- Jersey City, New Jersey, will fund and implement 14 community initiatives such as education programs, tree planting efforts and park improvements based on input received from city residents through its first participatory budgeting pilot program, according to a city press release on Friday.
In March, Jersey City opened an online portal that allowed residents to suggest ideas for projects to improve their community, with each ward receiving up to $50,000 from the city. Residents were given a week in June to vote on which projects should get funded.
Local officials said the program worked better than expected, allowing them to understand residents’ priorities. “We received really great feedback from residents, and I look forward to including that input to expand the program even more next year,” Councilwoman Mira Prinz-Arey said in a statement.

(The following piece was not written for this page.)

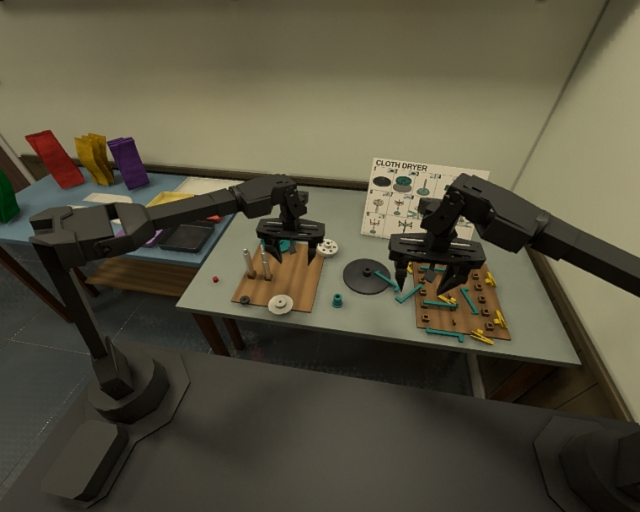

Participatory budgeting is “a democratic process in which community members decide how to spend part of a public budget,” according to the nonprofit Participatory Budgeting Project. Such programs aim to increase local government accessibility, transparency and accountability in addition to helping city leaders make more informed decisions. But to ensure success, local governments must commit to an often months-long process, make it easy for residents to take part, educate participants and measure success, advocacy groups and public officials have said.
In Jersey City, projects that will receive funding include family literacy, writing and computer workshops; tree planting in several neighborhoods; park and playground improvements; support for the Big Brother, Big Sister program; and other initiatives.
“Our interactive voting tools encouraged participation from community members who would not have engaged in our typical outreach processes," said Barkha Patel, director of Jersey City’s infrastructure department and former assistant business administrator, in a statement. "We look forward to working with the community as we implement these projects over the next few months to continue building more transparency into this process."
Funding for participatory budgeting programs ordinarily comes from a city’s discretionary budget, said Josh Lerner, executive director of the nonprofit People Powered, in an interview with Smart Cities Dive earlier this year.
The Participatory Budgeting Project says that at least 739,000 participants have allocated $386 million in public funding for more than 1,600 projects through participatory budgeting in the U.S. and Canada.